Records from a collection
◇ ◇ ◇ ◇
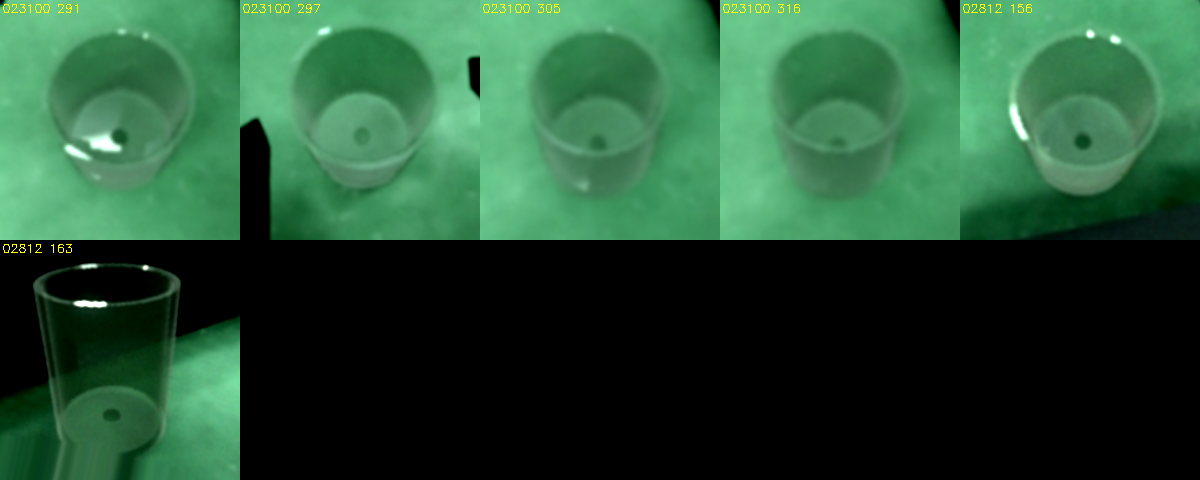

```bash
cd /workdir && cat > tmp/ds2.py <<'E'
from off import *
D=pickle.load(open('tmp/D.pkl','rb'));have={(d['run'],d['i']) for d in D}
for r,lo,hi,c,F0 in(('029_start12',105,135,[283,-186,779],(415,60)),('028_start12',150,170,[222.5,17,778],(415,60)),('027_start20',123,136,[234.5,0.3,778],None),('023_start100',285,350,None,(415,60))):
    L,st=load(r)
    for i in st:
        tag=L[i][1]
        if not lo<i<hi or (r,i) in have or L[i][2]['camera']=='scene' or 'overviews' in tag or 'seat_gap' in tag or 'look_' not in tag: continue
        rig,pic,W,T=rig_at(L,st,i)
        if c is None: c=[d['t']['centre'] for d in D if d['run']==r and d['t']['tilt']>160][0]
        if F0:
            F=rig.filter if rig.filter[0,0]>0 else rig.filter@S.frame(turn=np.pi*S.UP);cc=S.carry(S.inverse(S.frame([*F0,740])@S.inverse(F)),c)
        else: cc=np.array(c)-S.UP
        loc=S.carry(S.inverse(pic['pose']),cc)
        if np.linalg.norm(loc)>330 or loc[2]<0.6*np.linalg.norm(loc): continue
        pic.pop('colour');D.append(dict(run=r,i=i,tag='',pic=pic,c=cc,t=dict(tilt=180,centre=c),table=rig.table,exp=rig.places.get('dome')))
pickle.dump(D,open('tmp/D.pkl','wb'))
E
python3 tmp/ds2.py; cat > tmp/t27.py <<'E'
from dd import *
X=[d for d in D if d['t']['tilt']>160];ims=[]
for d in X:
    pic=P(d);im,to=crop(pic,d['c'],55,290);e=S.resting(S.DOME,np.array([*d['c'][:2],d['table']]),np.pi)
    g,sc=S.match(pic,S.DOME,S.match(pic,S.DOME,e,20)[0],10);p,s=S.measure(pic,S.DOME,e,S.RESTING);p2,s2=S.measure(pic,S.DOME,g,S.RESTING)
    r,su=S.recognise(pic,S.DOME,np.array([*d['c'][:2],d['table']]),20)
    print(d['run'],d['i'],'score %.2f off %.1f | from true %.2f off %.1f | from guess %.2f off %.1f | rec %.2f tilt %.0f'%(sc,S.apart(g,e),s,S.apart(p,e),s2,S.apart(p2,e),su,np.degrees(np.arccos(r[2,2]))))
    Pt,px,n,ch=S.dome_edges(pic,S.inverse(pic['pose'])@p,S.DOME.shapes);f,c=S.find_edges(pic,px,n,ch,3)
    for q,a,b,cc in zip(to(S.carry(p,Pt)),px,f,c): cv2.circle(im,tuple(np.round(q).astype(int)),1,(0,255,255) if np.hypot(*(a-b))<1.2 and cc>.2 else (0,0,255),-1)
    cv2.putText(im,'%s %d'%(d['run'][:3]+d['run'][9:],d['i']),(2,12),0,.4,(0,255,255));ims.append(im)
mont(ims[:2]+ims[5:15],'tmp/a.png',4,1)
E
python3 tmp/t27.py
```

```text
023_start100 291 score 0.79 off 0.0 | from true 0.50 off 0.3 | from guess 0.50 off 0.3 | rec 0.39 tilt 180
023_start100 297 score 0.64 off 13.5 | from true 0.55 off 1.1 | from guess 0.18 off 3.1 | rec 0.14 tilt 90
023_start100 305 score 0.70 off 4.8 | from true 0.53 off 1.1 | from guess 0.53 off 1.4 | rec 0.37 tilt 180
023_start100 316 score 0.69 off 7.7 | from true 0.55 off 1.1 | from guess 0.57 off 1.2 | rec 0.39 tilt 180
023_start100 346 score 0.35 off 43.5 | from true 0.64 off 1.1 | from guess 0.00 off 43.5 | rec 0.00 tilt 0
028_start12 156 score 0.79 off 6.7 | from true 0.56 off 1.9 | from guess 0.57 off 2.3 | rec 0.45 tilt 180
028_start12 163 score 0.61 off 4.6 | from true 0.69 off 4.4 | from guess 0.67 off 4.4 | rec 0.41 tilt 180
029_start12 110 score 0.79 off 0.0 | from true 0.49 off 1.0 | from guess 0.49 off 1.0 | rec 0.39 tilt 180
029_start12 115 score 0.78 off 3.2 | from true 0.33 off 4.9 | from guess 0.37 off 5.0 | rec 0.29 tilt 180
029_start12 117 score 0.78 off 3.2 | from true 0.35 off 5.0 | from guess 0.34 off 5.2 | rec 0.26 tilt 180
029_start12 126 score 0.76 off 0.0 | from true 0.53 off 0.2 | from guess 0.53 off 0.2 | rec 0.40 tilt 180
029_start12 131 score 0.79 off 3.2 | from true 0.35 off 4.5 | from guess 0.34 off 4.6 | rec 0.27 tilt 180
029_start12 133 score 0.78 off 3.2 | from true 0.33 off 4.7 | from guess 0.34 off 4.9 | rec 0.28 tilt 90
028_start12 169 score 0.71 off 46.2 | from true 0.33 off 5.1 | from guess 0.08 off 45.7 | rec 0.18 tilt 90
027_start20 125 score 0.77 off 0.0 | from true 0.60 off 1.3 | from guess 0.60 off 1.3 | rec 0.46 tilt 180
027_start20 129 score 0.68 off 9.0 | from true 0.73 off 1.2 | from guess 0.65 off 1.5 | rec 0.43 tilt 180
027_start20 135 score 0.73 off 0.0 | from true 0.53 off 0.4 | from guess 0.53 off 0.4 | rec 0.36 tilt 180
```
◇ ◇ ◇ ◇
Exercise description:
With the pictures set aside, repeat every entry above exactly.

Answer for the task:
```bash
cd /workdir && cat > tmp/ds2.py <<'E'
from off import *
D=pickle.load(open('tmp/D.pkl','rb'));have={(d['run'],d['i']) for d in D}
for r,lo,hi,c,F0 in(('029_start12',105,135,[283,-186,779],(415,60)),('028_start12',150,170,[222.5,17,778],(415,60)),('027_start20',123,136,[234.5,0.3,778],None),('023_start100',285,350,None,(415,60))):
    L,st=load(r)
    for i in st:
        tag=L[i][1]
        if not lo<i<hi or (r,i) in have or L[i][2]['camera']=='scene' or 'overviews' in tag or 'seat_gap' in tag or 'look_' not in tag: continue
        rig,pic,W,T=rig_at(L,st,i)
        if c is None: c=[d['t']['centre'] for d in D if d['run']==r and d['t']['tilt']>160][0]
        if F0:
            F=rig.filter if rig.filter[0,0]>0 else rig.filter@S.frame(turn=np.pi*S.UP);cc=S.carry(S.inverse(S.frame([*F0,740])@S.inverse(F)),c)
        else: cc=np.array(c)-S.UP
        loc=S.carry(S.inverse(pic['pose']),cc)
        if np.linalg.norm(loc)>330 or loc[2]<0.6*np.linalg.norm(loc): continue
        pic.pop('colour');D.append(dict(run=r,i=i,tag='',pic=pic,c=cc,t=dict(tilt=180,centre=c),table=rig.table,exp=rig.places.get('dome')))
pickle.dump(D,open('tmp/D.pkl','wb'))
E
python3 tmp/ds2.py; cat > tmp/t27.py <<'E'
from dd import *
X=[d for d in D if d['t']['tilt']>160];ims=[]
for d in X:
    pic=P(d);im,to=crop(pic,d['c'],55,290);e=S.resting(S.DOME,np.array([*d['c'][:2],d['table']]),np.pi)
    g,sc=S.match(pic,S.DOME,S.match(pic,S.DOME,e,20)[0],10);p,s=S.measure(pic,S.DOME,e,S.RESTING);p2,s2=S.measure(pic,S.DOME,g,S.RESTING)
    r,su=S.recognise(pic,S.DOME,np.array([*d['c'][:2],d['table']]),20)
    print(d['run'],d['i'],'score %.2f off %.1f | from true %.2f off %.1f | from guess %.2f off %.1f | rec %.2f tilt %.0f'%(sc,S.apart(g,e),s,S.apart(p,e),s2,S.apart(p2,e),su,np.degrees(np.arccos(r[2,2]))))
    Pt,px,n,ch=S.dome_edges(pic,S.inverse(pic['pose'])@p,S.DOME.shapes);f,c=S.find_edges(pic,px,n,ch,3)
    for q,a,b,cc in zip(to(S.carry(p,Pt)),px,f,c): cv2.circle(im,tuple(np.round(q).astype(int)),1,(0,255,255) if np.hypot(*(a-b))<1.2 and cc>.2 else (0,0,255),-1)
    cv2.putText(im,'%s %d'%(d['run'][:3]+d['run'][9:],d['i']),(2,12),0,.4,(0,255,255));ims.append(im)
mont(ims[:2]+ims[5:15],'tmp/a.png',4,1)
E
python3 tmp/t27.py
```

```text
023_start100 291 score 0.79 off 0.0 | from true 0.50 off 0.3 | from guess 0.50 off 0.3 | rec 0.39 tilt 180
023_start100 297 score 0.64 off 13.5 | from true 0.55 off 1.1 | from guess 0.18 off 3.1 | rec 0.14 tilt 90
023_start100 305 score 0.70 off 4.8 | from true 0.53 off 1.1 | from guess 0.53 off 1.4 | rec 0.37 tilt 180
023_start100 316 score 0.69 off 7.7 | from true 0.55 off 1.1 | from guess 0.57 off 1.2 | rec 0.39 tilt 180
023_start100 346 score 0.35 off 43.5 | from true 0.64 off 1.1 | from guess 0.00 off 43.5 | rec 0.00 tilt 0
028_start12 156 score 0.79 off 6.7 | from true 0.56 off 1.9 | from guess 0.57 off 2.3 | rec 0.45 tilt 180
028_start12 163 score 0.61 off 4.6 | from true 0.69 off 4.4 | from guess 0.67 off 4.4 | rec 0.41 tilt 180
029_start12 110 score 0.79 off 0.0 | from true 0.49 off 1.0 | from guess 0.49 off 1.0 | rec 0.39 tilt 180
029_start12 115 score 0.78 off 3.2 | from true 0.33 off 4.9 | from guess 0.37 off 5.0 | rec 0.29 tilt 180
029_start12 117 score 0.78 off 3.2 | from true 0.35 off 5.0 | from guess 0.34 off 5.2 | rec 0.26 tilt 180
029_start12 126 score 0.76 off 0.0 | from true 0.53 off 0.2 | from guess 0.53 off 0.2 | rec 0.40 tilt 180
029_start12 131 score 0.79 off 3.2 | from true 0.35 off 4.5 | from guess 0.34 off 4.6 | rec 0.27 tilt 180
029_start12 133 score 0.78 off 3.2 | from true 0.33 off 4.7 | from guess 0.34 off 4.9 | rec 0.28 tilt 90
028_start12 169 score 0.71 off 46.2 | from true 0.33 off 5.1 | from guess 0.08 off 45.7 | rec 0.18 tilt 90
027_start20 125 score 0.77 off 0.0 | from true 0.60 off 1.3 | from guess 0.60 off 1.3 | rec 0.46 tilt 180
027_start20 129 score 0.68 off 9.0 | from true 0.73 off 1.2 | from guess 0.65 off 1.5 | rec 0.43 tilt 180
027_start20 135 score 0.73 off 0.0 | from true 0.53 off 0.4 | from guess 0.53 off 0.4 | rec 0.36 tilt 180
```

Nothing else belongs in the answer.